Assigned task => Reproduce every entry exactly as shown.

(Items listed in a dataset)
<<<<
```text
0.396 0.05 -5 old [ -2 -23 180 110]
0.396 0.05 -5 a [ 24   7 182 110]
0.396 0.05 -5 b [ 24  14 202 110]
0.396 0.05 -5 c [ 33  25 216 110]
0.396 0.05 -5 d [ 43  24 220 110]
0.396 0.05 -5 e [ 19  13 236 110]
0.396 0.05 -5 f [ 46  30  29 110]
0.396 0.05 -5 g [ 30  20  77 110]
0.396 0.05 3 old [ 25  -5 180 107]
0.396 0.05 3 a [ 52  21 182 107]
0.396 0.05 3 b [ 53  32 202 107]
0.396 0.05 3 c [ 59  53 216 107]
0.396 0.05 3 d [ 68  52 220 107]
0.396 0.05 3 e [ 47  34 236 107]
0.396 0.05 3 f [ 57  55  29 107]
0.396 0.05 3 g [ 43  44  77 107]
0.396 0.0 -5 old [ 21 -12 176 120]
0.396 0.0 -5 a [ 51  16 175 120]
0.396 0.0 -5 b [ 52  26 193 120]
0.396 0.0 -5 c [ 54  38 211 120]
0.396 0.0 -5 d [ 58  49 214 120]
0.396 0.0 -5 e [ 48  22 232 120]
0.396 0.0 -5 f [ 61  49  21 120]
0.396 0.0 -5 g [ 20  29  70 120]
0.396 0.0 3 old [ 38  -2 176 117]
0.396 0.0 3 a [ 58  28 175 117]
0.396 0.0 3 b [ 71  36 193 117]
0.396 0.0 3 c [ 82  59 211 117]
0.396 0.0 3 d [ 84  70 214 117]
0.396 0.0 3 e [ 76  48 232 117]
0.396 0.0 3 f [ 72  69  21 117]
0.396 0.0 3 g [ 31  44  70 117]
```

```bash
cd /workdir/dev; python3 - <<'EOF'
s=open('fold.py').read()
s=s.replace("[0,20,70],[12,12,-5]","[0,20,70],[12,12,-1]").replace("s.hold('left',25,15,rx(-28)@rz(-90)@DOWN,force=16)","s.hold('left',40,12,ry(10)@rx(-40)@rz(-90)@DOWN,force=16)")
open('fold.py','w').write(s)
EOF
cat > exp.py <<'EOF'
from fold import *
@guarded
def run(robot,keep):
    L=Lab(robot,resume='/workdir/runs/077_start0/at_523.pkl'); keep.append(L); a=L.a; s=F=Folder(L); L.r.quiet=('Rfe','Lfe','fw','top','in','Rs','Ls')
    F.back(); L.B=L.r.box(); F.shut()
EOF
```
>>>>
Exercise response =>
```text
0.396 0.05 -5 old [ -2 -23 180 110]
0.396 0.05 -5 a [ 24   7 182 110]
0.396 0.05 -5 b [ 24  14 202 110]
0.396 0.05 -5 c [ 33  25 216 110]
0.396 0.05 -5 d [ 43  24 220 110]
0.396 0.05 -5 e [ 19  13 236 110]
0.396 0.05 -5 f [ 46  30  29 110]
0.396 0.05 -5 g [ 30  20  77 110]
0.396 0.05 3 old [ 25  -5 180 107]
0.396 0.05 3 a [ 52  21 182 107]
0.396 0.05 3 b [ 53  32 202 107]
0.396 0.05 3 c [ 59  53 216 107]
0.396 0.05 3 d [ 68  52 220 107]
0.396 0.05 3 e [ 47  34 236 107]
0.396 0.05 3 f [ 57  55  29 107]
0.396 0.05 3 g [ 43  44  77 107]
0.396 0.0 -5 old [ 21 -12 176 120]
0.396 0.0 -5 a [ 51  16 175 120]
0.396 0.0 -5 b [ 52  26 193 120]
0.396 0.0 -5 c [ 54  38 211 120]
0.396 0.0 -5 d [ 58  49 214 120]
0.396 0.0 -5 e [ 48  22 232 120]
0.396 0.0 -5 f [ 61  49  21 120]
0.396 0.0 -5 g [ 20  29  70 120]
0.396 0.0 3 old [ 38  -2 176 117]
0.396 0.0 3 a [ 58  28 175 117]
0.396 0.0 3 b [ 71  36 193 117]
0.396 0.0 3 c [ 82  59 211 117]
0.396 0.0 3 d [ 84  70 214 117]
0.396 0.0 3 e [ 76  48 232 117]
0.396 0.0 3 f [ 72  69  21 117]
0.396 0.0 3 g [ 31  44  70 117]
```

```bash
cd /workdir/dev; python3 - <<'EOF'
s=open('fold.py').read()
s=s.replace("[0,20,70],[12,12,-5]","[0,20,70],[12,12,-1]").replace("s.hold('left',25,15,rx(-28)@rz(-90)@DOWN,force=16)","s.hold('left',40,12,ry(10)@rx(-40)@rz(-90)@DOWN,force=16)")
open('fold.py','w').write(s)
EOF
cat > exp.py <<'EOF'
from fold import *
@guarded
def run(robot,keep):
    L=Lab(robot,resume='/workdir/runs/077_start0/at_523.pkl'); keep.append(L); a=L.a; s=F=Folder(L); L.r.quiet=('Rfe','Lfe','fw','top','in','Rs','Ls')
    F.back(); L.B=L.r.box(); F.shut()
EOF
```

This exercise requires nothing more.